My pal called me last night at 5:30am in what sounded like a very crowded, noise stricken, city street.  We were in a big storm so the wind and rains must have made her trials compounded.  I could barely make out her words but understood enough to know she was in a dire emergency.  Buildings were on fire and she apparently had to evacuate.  It wasn't clear if it was her building.
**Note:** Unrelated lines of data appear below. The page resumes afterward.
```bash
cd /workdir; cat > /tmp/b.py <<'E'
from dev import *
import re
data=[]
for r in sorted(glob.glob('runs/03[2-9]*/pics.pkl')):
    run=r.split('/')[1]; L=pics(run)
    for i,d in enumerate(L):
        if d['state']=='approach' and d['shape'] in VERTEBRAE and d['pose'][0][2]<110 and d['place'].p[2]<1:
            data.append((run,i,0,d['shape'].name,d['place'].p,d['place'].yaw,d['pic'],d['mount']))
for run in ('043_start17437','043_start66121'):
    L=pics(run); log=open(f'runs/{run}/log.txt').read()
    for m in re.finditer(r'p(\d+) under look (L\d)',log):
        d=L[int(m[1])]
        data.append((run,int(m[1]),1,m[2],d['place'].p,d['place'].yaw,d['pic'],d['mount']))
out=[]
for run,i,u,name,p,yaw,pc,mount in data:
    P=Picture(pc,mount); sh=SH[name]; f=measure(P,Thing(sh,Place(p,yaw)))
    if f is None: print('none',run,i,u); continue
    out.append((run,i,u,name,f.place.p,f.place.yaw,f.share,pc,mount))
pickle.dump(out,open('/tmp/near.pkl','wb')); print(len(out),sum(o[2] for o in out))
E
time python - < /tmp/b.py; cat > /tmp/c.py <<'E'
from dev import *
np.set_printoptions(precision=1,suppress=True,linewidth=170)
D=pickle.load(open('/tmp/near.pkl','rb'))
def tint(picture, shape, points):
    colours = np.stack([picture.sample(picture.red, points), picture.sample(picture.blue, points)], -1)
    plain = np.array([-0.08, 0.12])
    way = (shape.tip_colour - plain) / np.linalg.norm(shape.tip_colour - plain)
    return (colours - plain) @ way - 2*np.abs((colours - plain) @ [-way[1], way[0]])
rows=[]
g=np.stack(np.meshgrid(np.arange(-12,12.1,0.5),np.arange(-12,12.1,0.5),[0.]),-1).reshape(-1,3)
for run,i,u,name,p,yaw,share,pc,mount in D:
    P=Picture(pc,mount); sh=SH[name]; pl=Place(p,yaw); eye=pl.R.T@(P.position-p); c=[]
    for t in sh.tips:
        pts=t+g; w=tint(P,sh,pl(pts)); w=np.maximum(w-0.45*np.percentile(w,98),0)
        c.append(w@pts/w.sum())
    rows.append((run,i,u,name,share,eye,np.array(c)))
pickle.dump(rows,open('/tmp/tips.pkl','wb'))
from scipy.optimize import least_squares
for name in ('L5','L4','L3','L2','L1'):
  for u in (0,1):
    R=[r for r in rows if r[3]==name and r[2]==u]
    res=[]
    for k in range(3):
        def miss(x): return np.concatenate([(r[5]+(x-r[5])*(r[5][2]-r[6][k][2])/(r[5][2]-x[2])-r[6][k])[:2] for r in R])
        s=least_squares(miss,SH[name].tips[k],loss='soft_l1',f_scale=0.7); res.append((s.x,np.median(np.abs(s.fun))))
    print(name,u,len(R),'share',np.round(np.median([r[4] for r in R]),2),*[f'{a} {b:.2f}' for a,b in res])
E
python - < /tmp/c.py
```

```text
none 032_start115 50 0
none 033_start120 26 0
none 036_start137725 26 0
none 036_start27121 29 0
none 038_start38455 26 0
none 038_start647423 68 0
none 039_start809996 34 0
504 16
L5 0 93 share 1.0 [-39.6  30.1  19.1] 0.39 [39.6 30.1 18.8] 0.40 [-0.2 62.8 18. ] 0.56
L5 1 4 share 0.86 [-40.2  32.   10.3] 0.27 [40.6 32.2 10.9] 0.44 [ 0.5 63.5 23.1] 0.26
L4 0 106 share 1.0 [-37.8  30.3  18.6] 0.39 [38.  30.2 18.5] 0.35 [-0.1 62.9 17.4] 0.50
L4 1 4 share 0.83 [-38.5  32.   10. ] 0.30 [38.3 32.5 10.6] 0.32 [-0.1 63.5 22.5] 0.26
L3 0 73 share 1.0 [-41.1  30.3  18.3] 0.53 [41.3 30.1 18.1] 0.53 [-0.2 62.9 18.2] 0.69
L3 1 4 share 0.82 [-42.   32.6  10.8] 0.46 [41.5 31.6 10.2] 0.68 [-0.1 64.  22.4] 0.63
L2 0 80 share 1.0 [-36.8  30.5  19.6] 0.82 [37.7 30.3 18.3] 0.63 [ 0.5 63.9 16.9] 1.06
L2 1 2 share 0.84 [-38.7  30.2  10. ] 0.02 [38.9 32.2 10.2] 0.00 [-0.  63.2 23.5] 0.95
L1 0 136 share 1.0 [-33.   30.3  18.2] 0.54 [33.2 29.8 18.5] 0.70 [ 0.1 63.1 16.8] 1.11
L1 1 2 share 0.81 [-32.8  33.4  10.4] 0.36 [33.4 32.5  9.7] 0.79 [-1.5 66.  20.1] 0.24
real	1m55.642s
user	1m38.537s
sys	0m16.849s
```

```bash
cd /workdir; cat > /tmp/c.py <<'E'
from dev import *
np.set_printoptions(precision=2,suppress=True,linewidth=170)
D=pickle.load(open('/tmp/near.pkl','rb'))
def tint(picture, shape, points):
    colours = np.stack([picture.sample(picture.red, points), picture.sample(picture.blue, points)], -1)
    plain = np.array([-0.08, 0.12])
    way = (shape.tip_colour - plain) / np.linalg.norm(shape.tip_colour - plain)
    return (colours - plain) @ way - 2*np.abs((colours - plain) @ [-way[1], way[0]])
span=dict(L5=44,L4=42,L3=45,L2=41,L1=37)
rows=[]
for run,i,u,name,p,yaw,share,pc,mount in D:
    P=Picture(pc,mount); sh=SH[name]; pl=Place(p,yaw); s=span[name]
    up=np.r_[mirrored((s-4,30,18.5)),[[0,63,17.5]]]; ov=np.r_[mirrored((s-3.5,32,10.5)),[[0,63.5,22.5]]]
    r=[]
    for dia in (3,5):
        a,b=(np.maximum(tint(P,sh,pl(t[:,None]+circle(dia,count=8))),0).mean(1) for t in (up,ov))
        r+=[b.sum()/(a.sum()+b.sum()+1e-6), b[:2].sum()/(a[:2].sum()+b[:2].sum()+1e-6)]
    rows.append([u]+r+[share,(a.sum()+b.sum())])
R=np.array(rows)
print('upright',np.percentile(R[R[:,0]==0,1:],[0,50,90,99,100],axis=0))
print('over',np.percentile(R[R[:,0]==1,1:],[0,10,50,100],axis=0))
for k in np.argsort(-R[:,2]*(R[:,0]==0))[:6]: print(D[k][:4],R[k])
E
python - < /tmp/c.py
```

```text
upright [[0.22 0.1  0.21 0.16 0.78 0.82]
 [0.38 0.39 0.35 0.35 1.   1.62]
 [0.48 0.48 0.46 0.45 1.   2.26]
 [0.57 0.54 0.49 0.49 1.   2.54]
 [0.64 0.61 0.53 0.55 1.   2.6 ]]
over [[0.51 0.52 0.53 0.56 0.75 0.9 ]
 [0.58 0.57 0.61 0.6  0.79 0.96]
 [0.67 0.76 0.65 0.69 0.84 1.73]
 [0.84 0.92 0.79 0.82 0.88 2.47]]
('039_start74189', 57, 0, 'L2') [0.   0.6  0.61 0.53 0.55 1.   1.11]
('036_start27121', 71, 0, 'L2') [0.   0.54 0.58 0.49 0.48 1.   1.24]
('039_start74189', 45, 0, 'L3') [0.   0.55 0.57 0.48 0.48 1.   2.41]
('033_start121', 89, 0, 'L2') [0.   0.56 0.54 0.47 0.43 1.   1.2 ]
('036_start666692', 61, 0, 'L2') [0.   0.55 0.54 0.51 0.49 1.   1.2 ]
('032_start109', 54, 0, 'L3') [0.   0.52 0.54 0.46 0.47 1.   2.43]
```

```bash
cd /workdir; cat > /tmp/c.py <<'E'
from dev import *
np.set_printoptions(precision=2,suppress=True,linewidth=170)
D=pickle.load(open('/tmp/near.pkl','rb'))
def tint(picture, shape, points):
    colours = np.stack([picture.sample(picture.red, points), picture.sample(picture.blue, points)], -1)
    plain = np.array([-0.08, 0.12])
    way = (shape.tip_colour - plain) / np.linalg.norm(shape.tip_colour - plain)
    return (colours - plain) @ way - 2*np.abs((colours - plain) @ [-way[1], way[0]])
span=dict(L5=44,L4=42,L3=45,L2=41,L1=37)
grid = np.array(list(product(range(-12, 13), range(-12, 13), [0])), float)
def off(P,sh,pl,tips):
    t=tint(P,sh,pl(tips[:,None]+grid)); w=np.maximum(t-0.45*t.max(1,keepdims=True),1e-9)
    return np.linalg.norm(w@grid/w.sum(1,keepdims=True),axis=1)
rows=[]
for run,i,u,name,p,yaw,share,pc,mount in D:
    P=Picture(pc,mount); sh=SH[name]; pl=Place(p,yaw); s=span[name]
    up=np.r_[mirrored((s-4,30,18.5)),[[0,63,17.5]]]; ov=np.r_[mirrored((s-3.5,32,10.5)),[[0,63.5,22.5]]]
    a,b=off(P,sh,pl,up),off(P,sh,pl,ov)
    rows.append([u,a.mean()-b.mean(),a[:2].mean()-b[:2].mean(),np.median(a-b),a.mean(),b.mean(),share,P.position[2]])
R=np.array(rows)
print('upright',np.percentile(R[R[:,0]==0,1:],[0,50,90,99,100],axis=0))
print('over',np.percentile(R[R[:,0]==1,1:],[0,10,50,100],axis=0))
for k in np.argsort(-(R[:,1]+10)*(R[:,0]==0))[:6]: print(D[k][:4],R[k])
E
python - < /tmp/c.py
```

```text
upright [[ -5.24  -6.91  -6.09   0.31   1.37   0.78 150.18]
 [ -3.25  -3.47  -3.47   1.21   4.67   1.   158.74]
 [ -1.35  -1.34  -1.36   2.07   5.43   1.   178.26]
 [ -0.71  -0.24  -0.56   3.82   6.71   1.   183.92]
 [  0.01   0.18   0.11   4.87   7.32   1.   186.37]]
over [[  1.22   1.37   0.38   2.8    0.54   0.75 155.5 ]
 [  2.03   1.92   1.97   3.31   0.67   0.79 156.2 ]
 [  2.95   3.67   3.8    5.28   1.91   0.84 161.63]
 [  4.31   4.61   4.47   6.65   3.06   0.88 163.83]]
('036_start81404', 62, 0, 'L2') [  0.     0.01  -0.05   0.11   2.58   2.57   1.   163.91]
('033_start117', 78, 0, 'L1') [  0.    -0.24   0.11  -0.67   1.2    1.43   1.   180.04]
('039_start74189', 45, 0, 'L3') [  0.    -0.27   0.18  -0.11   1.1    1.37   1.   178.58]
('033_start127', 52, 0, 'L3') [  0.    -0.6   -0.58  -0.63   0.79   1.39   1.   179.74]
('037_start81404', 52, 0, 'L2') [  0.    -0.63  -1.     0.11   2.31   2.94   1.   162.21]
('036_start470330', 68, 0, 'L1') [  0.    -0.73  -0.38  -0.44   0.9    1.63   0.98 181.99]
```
I could only make out that she was on the corner waiting to understand the extent.  Later she was down the street at a shelter on Avenue B.  The fire department must have moved the evacuees to dry ground.  I understood later why she chose not to come straight to my apartment, as I suggested.  She needed to understand if her building was safe and if she would be allowed to reenter.  Can you imagine it?  The beautiful church just two or three doors down entirely went up in flames as did the corner building, where it most likely started.  What a harrowing experience.  I could only imagine the shock of firemen pounding on her door, waking in such a brutal way, seconds to gather your essentials meaning phone, wallet and shoes.  As it is, getting a phone call in the middle of the night is never easy and within seconds, your mind goes to the worst scenarios.  Not to mention a sleepy mind is so slow in comprehending anything.  Within seconds we were both standing in the living room, P in my ear saying who is it, what's the matter, what's going on and I was only able to spit out short spurts, It's Hope. There's a fire. She's on the street.  I heard him say, tell her to come here, before muttering, What time is it? and drifting off. 

The phone laying near my ear gave updates periodically and finally at around 9am she was able to reenter her building, deemed unharmed.   I drifted in and out of sleep in between texts and wrestled with thoughts of guilt and gratitude that I was safe in my warm bed when my bud was out there in the middle of the night not knowing if she would lose all her possessions, during a major fire, in a Pandemic, in a Nor'Easter, in this travesty we call 2020.  What a prophetic sounding ordeal.  It could have changed her entire life. But in the end, thank God, she was spared and this morning all I can feel is deep gratitude and joy that she wasn't hurt and didn't suffer loss.  A light breakfast of a half of a half of a pizza slice and one highly seasoned poached egg on top served as a celebrational course.